Джонатан поставил коробку на стол.
Каждый съел по небольшому бифштексу с вкусной жареной картошкой и зеленым салатом.
– Брезар затеял инвентаризацию, – сказала Симона. – На следующей неделе привезут летнюю коллекцию, поэтому он собирается устроить распродажу в пятницу и субботу. Возможно, сегодня вернусь попозже.
Она подогрела яблочный пирог на асбестовой огнеупорной тарелке. Джонатан с нетерпением ждал, когда Джордж отправится в гостиную играть или пойдет гулять в сад. Когда сын наконец ушел, он сказал:
– Забавное письмо получил я сегодня от Алана.
– От Алана? И что в нем забавного?
– Он отправил его перед самым отъездом в Нью-Йорк. Похоже, он прослышал… – Надо ли показывать ей письмо Алана? Читать по-английски она умеет. Джонатан решил продолжить. – Он где-то слышал, что мне хуже, что у меня вот-вот будет серьезный кризис или что-то вроде этого. Ты что-нибудь об этом знаешь?
Джонатан следил за ее взглядом.
Симона, казалось, была искренне удивлена.
– Да нет, Джон. От кого я могу об этом услышать, как не от тебя?
– Я только что разговаривал с доктором Перье. Поэтому и задержался немного. Перье говорит, что не видит ухудшения в моем состоянии, но ты же знаешь Перье! – Джонатан улыбнулся, по-прежнему внимательно глядя на Симону. – Вот, кстати, это письмо, – сказал он, вынимая его из заднего кармана. Он перевел ей тот самый абзац.
– Моn dieu![5] А он-то откуда узнал?
– Вот в том-то и вопрос. Напишу ему и спрошу. Ты как думаешь?
Джонатан еще раз улыбнулся, на сей раз искренне. Теперь он был уверен, что Симоне ничего об этом не известно.

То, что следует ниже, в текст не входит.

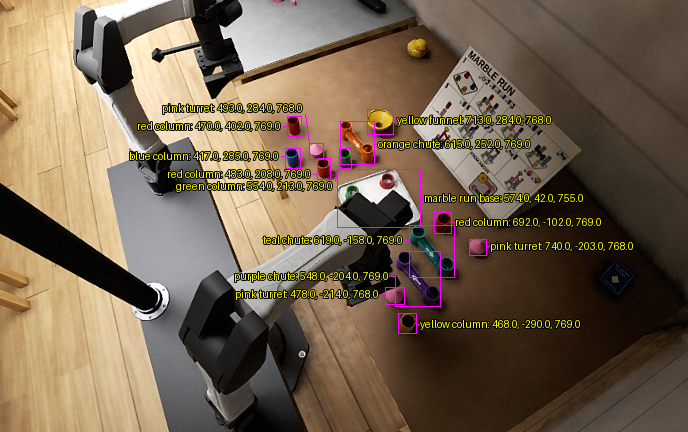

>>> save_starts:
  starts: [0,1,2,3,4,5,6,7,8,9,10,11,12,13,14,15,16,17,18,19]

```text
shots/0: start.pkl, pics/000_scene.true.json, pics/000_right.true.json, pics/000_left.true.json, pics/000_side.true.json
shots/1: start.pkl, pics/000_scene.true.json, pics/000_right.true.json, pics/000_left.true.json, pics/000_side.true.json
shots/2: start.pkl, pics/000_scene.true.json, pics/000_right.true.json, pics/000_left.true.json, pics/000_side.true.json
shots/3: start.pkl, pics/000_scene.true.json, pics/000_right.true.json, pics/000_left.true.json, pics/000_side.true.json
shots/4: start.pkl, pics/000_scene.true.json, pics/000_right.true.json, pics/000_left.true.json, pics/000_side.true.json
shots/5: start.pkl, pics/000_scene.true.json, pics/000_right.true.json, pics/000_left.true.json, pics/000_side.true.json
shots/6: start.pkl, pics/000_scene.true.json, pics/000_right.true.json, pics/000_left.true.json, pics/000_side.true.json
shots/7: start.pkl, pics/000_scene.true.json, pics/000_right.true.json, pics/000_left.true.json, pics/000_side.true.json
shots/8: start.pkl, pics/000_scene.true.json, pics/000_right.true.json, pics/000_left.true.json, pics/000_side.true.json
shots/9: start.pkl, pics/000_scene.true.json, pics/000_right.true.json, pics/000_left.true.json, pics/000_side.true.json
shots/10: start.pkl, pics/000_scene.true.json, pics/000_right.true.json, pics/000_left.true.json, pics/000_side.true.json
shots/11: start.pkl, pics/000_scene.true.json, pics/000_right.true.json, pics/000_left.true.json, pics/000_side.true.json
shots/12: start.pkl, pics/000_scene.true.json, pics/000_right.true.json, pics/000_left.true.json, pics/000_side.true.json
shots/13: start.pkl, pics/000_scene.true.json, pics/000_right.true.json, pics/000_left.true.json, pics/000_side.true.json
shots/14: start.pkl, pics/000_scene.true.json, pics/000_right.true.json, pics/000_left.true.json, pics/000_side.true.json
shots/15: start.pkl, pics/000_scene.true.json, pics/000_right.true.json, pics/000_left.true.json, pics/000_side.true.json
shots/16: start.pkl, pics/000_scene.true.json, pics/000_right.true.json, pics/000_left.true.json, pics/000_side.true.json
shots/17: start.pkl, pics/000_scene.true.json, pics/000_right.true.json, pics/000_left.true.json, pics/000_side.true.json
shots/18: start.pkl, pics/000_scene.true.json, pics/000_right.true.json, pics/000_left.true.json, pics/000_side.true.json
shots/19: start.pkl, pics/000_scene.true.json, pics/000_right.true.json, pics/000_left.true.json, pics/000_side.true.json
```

Прихватив вторую чашку кофе, Джонатан отправился в гостиную, где Джордж успел растянуться на полу среди вырезанных им кусков картона. Джонатан сел за письменный стол, за которым он всегда чувствовал себя на высоте. Это был довольно изысканный французский письменный стол, подарок семьи Симоны. Джонатан старался не облокачиваться слишком сильно на столешницу. Конверт с пометкой «авиа» он адресовал в гостиницу «Нью-Йоркер», Алану Макниру. После нескольких ничего не значащих фраз в начале, он написал:
«Не совсем понимаю, что ты имел в виду в своем письме, когда упомянул новости (обо мне), которые тебя шокировали. Я чувствую себя хорошо, и сегодня утром разговаривал со своим врачом, чтобы убедиться, всю ли правду он мне сказал. Он утверждает, что перемены к худшему в моем состоянии нет. Поэтому, дорогой Алан, меня вот что интересует – где ты это услышал? Не мог бы ты черкнуть мне пару строк в ближайшее время? Похоже, тут какое-то недоразумение. Я бы и рад все забыть, но, надеюсь, ты поймешь, почему мне хочется знать, где ты об этом услышал».